Те, кто читал «Энциклопедию мифов», прекрасно помнят, чем завершилась история Лизы из Лиссабона. А для тех, кто не читал, расскажу: в финале этой книги Лиза покидает зачарованный город в горах и возвращается домой, в Лиссабон, потому что ей ужасно интересно, как сложилась там ее жизнь: вышла ли книжка, и какие были рецензии, и как поживает Паоло, если уж на то пошло.

С тех пор прошло несколько лет. То ли шесть, то ли семь, я всегда путаюсь в датах. За это время случилось вот что.

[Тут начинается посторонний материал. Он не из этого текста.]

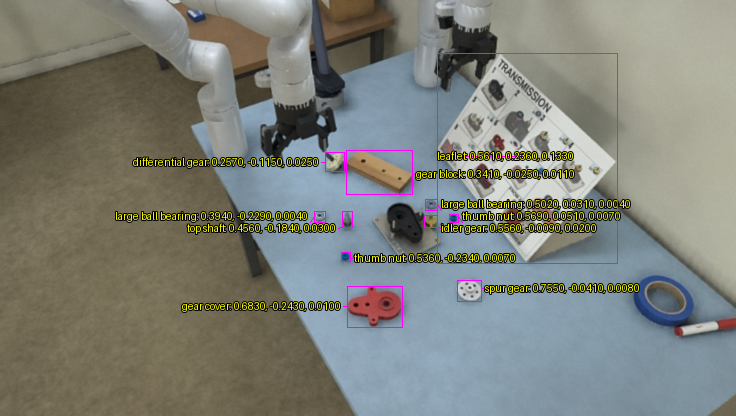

Лея Любомирская уехала из Москвы в Португалию и стала там жить. А заодно учиться и работать. И все было хорошо, но однажды ей приснилось, что она нашла в сундуке тетрадку с собственными рассказами и не смогла прочитать ни строчки. Тогда ей пришлось написать эти рассказы еще раз, наяву. Уникальное получилось явление: рассказы Леи Любомирской – это не часть современной русской литературы, не русские истории о Португалии, а органичная часть португальской литературы, которая, в результате необычного стечения обстоятельств, создается на русском языке.

А потом вышла книжка. И даже, наверное, какие-то рецензии уже были, и еще будут, и Лее, конечно же, ужасно интересно, что там написано, – это всем поначалу интересно, хоть и ясно заранее, что всякие глупости.

Единственное что, я до сих пор понятия не имею, как поживает загадочный Паоло. Зато, прочитав все тексты, вошедшие в этот сборник, знаю, что надо было писать «Паулу», тогда было бы настоящее португальское имя. А то иностранец какой-то получился. Надеюсь, впрочем, он на меня не в обиде.